The sheer novelty and glamour of the Western diet, with its seventeen thousand new food products every year and the marketing power-thirty-two billion dollars a year-used to sell us those products, has overwhelmed the force of tradition and left us where we now find ourselves: relying on science and journalism and government and marketing to help us decide what to eat. Nutritionism, which arose to help us better deal with the problems of the Western diet, has largely been co-opted by it: used by the industry to sell more nutritionally “enhanced” processed food and to undermine further the authority of traditional food cultures that stand in the way of fast food. Industry greatly amplifies the claims of nutritional science through its advertising and, through its sponsorship of self-serving nutritional research, corrupts it.* The predictable result is the general cacophony of nutritional information ringing in our ears and the widespread confusion that has come to surround this most fundamental of creaturely activities: finding something good to eat.

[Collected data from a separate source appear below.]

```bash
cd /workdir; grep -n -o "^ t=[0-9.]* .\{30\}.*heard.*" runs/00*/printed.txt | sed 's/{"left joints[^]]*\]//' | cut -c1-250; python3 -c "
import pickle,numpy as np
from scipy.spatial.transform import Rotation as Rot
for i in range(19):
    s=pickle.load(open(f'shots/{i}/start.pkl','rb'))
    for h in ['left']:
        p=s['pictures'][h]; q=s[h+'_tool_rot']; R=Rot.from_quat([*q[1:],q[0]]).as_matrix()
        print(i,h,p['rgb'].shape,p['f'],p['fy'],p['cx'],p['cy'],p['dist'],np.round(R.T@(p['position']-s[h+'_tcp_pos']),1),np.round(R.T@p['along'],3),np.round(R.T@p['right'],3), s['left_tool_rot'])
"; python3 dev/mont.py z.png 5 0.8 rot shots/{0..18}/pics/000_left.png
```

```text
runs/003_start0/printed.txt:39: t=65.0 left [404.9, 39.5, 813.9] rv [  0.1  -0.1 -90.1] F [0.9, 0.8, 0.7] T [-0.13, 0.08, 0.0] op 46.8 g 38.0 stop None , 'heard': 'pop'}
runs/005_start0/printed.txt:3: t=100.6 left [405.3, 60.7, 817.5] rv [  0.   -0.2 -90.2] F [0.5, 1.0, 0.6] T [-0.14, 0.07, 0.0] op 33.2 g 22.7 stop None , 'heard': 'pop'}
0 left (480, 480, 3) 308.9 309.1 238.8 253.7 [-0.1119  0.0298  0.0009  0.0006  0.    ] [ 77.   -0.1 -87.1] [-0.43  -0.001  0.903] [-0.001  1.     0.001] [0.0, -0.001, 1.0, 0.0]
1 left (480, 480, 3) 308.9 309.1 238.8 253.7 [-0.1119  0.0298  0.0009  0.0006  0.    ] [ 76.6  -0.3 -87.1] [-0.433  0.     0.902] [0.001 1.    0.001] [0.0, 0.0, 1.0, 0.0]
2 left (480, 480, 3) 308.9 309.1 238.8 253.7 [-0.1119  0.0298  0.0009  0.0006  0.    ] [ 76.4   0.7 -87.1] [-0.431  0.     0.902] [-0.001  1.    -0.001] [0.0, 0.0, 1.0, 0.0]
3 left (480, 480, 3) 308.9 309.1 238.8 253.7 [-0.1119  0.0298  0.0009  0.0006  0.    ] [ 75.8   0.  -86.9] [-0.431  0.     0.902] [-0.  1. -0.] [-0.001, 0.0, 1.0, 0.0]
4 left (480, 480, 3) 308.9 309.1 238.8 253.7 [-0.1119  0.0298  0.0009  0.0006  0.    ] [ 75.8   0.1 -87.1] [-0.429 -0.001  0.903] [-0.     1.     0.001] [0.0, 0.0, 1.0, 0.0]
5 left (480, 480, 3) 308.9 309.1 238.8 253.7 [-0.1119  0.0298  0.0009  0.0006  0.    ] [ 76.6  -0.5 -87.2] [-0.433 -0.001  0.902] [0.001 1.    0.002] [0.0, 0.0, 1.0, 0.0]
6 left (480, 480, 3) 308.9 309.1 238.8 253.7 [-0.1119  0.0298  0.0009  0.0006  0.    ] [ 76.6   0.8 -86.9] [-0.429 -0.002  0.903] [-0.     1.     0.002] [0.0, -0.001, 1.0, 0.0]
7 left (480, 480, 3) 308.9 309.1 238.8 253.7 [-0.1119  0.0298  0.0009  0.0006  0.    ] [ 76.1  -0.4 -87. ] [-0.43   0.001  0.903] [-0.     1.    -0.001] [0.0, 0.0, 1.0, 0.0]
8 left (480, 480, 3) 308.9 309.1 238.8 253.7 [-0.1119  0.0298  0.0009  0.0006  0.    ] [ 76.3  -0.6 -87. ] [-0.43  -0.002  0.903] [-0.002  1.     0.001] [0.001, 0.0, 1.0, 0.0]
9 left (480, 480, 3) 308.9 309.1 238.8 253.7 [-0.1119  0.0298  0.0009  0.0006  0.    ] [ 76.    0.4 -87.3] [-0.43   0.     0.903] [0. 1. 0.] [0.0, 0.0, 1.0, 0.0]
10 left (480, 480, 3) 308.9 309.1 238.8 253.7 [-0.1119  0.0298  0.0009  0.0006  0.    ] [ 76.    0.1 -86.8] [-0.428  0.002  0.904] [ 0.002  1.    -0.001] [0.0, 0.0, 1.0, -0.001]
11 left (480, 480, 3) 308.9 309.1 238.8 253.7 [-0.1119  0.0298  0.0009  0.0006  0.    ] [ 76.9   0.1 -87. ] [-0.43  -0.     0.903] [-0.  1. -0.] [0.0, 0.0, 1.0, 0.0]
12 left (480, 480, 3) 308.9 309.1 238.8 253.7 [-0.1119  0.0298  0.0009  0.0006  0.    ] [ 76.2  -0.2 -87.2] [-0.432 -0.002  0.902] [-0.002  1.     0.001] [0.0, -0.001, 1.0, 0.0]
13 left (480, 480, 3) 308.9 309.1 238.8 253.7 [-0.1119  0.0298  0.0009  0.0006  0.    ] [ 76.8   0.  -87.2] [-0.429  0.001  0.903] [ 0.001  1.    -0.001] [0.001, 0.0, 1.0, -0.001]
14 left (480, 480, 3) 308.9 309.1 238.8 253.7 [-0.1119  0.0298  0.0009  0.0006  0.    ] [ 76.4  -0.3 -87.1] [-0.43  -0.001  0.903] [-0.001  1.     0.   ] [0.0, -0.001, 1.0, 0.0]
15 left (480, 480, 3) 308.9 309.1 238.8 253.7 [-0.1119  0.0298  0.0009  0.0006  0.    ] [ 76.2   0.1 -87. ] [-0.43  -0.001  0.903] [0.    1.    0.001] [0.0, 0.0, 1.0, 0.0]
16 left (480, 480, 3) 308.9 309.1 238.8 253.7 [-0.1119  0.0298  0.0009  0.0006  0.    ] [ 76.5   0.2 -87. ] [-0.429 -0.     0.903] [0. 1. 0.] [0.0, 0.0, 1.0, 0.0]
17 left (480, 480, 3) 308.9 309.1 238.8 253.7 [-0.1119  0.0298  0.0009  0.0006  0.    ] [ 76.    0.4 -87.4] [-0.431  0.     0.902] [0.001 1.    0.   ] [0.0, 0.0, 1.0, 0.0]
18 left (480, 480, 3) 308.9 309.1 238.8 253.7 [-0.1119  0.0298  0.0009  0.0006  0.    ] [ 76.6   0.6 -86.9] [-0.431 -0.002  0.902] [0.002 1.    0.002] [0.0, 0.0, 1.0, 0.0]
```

You would not have bought this book and read this far into it if your food culture was intact and healthy. And while it is true that most of us unthinkingly place the authority of science above culture in all matters having to do with our health, that prejudice should at least be examined. The question we need to ask is, Are we better off with these new authorities telling us how to eat than we were with the traditional authorities they supplanted? The answer by now should be clear.
It might be argued that at this point we should simply accept that fast food is our food culture and get on with it. Over time, people will get used to eating this way, and our health will improve as we gradually adjust to the new food environment. Also, as nutritional science improves, we should be able to ameliorate the wor
st effects of this diet. Already food scientists are figuring out ways to microencapsulate omega-3s and bake them into our vitamin-fortified bread. But I’m not sure we should put our faith in food science, which so far has not served us very well, or in evolution, either.
There are a couple of problems with trying simply to get used to the Western diet. You could argue that, compared to the Aborigines, say, or Inuit, we are getting used to it-most of us don’t get quite as fat or diabetic as they do. But our “adjustment” looks much less plausible when you consider that, as mentioned, fully a quarter of all Americans suffer from metabolic syndrome, two thirds of us are overweight or obese, and diet-related diseases are already killing the majority of us. The concept of a changing food environment is not just a metaphor; nor is the idea of adapting to it. In order for natural selection to help us adapt to the Western diet, we’d have to be prepared to let those whom it sickens die. Also, many of the chronic diseases caused by the Western diet come late in life, after the childbearing years, a period of our lives in which natural selection takes no interest. Thus genes predisposing people to these conditions get passed on rather than weeded out.